Al escuchar esto, los dos Corredores de Yamen se miraron entre sí, luego se volvieron para buscar entre la multitud, preguntando:

—¿Dónde está?

El jefe de la aldea señaló hacia la densa multitud:

—Allí, todos lo están rodeando.

Toro Grande, cargando el tigre en su hombro, finalmente se libró de la multitud y dio un paso adelante:

—Ya voy, ya voy.

Xuexue lo seguía detrás, sorprendida de que la gente en la Ciudad del Condado estuviera aún más ansiosa por ver el espectáculo que los de su propia aldea.

Toro Grande se acercó al Yamen, sin aliento:

—Estoy aquí, estoy aquí.

El jefe de la aldea se volvió rápidamente hacia los Corredores de Yamen con una sonrisa radiante:

—¡Jeje! Miren, él es quien mató al tigre.

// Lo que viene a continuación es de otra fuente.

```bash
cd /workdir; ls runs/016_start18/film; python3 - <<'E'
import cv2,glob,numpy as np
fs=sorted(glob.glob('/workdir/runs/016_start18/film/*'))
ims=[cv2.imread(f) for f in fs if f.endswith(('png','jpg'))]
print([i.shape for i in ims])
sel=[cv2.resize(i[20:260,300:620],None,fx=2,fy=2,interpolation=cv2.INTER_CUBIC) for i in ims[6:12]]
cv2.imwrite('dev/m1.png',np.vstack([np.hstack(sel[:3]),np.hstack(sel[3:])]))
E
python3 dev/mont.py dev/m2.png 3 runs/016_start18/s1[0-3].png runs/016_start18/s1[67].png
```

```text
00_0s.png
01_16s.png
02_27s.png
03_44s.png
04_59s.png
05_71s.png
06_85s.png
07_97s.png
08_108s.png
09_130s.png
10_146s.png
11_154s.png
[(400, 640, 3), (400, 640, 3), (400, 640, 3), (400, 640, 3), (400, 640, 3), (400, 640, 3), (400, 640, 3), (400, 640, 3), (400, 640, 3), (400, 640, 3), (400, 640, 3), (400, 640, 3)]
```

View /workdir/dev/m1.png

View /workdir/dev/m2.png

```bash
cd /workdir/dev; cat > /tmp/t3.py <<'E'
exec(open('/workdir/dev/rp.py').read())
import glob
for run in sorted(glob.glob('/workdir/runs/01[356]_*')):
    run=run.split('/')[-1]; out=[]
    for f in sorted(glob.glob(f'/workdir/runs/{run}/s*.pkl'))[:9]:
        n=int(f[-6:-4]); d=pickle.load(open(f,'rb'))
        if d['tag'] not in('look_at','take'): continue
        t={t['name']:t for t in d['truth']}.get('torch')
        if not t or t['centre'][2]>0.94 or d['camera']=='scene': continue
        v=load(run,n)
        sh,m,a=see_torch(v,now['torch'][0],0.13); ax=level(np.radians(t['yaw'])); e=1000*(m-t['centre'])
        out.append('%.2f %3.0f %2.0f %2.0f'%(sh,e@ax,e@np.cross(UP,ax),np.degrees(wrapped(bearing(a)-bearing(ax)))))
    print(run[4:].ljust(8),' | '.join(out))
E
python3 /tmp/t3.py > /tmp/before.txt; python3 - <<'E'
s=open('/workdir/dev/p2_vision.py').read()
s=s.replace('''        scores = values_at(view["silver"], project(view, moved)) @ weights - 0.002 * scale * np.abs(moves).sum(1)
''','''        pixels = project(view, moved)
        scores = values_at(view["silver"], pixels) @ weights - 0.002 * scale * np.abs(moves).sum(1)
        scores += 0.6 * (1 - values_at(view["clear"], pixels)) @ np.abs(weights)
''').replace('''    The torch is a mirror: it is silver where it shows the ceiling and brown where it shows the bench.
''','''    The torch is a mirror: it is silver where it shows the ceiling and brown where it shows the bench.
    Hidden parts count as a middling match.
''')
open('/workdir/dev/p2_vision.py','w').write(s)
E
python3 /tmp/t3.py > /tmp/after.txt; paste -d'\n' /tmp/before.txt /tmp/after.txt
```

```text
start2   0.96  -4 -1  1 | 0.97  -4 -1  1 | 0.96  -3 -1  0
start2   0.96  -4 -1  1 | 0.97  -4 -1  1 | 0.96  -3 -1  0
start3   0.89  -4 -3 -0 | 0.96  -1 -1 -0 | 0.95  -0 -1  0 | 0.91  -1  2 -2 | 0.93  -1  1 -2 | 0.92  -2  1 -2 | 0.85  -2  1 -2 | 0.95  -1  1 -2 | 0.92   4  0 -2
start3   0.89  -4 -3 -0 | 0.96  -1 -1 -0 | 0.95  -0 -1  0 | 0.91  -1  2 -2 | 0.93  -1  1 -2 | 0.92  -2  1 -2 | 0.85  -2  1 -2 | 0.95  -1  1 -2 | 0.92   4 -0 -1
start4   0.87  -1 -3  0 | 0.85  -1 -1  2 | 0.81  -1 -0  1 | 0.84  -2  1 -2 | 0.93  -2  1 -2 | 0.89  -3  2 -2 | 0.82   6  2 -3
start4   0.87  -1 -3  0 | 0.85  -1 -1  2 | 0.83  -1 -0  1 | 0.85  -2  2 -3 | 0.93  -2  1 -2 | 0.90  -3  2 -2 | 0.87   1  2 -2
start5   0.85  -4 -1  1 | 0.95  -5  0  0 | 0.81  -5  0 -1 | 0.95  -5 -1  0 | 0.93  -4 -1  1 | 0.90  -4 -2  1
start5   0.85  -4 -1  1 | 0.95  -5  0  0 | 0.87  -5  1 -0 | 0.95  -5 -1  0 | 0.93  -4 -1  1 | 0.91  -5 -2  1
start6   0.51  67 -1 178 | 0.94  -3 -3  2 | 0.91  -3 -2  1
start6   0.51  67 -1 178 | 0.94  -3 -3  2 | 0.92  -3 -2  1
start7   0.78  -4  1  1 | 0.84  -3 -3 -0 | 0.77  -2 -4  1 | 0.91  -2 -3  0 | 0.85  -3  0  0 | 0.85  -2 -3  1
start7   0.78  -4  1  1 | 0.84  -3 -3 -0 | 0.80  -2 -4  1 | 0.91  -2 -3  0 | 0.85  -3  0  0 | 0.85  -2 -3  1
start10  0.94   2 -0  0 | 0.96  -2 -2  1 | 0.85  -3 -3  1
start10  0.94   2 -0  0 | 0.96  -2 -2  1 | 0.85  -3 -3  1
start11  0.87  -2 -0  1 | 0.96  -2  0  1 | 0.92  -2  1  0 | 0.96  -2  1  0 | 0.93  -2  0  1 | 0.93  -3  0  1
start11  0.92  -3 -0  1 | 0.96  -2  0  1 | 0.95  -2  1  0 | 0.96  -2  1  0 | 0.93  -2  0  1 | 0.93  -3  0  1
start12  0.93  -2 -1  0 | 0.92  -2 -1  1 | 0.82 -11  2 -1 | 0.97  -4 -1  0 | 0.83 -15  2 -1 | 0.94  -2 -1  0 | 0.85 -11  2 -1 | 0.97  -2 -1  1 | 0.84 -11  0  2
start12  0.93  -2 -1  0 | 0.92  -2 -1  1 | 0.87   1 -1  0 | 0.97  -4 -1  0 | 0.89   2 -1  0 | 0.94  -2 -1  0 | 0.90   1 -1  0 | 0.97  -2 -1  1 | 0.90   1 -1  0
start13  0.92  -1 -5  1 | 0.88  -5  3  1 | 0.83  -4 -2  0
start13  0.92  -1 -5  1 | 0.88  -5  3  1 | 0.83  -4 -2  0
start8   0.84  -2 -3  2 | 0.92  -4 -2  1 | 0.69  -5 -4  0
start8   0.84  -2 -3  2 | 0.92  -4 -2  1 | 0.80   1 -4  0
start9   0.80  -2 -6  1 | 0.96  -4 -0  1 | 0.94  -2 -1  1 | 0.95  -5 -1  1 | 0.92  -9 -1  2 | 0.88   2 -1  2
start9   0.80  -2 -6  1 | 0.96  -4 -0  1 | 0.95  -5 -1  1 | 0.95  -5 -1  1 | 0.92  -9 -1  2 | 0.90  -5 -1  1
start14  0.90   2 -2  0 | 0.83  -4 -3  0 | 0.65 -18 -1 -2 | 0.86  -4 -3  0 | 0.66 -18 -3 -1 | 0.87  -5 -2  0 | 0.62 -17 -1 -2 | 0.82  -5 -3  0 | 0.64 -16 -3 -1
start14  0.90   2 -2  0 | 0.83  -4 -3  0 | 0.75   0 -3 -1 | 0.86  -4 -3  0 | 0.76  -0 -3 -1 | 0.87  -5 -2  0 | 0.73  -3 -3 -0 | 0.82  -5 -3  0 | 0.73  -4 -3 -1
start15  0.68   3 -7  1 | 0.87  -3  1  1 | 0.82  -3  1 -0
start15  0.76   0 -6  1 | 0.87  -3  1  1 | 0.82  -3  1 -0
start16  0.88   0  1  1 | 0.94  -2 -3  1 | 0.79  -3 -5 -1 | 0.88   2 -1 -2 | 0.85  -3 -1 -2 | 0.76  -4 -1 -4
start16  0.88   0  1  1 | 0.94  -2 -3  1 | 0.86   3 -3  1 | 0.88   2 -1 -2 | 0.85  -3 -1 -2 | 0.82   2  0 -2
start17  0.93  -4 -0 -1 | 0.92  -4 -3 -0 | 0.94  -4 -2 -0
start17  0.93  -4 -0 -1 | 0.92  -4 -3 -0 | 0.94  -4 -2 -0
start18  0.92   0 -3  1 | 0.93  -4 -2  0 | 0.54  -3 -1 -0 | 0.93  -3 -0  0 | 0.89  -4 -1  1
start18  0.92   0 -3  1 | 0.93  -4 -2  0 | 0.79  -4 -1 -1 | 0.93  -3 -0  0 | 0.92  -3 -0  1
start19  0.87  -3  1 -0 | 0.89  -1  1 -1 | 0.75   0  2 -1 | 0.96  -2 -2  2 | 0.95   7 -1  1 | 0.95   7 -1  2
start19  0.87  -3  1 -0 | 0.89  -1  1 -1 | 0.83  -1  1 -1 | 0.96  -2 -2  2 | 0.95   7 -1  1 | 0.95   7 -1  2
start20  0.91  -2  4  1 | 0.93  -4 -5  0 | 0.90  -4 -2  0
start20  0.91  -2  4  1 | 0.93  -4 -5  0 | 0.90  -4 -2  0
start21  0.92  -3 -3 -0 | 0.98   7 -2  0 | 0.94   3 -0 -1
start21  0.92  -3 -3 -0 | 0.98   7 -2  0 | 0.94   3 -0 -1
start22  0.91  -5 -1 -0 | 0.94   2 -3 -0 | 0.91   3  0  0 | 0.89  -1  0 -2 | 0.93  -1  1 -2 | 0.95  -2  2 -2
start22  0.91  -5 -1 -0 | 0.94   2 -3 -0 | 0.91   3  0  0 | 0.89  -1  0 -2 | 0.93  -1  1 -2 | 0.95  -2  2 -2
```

Una vez que los Corredores de Yamen vieron que traían el tigre para la recompensa, no se atrevieron a tomar una decisión y dijeron:

—Esperen aquí un momento. Iré a informar al magistrado del condado.

Dicho esto, uno de los Corredores de Yamen se apresuró adentro para informar al Gran Maestro.

Poco después, salió apresuradamente, haciéndoles señas para que entraran:

—Jefe de la Aldea Mo, el magistrado del condado les invita a ti y al héroe cazador de tigres a entrar.

El jefe de la aldea asintió e hizo una reverencia, señalando a Xuexue con una sonrisa:

—Hermano Alguacil, esta dama vino con nosotros; ¿podría entrar también?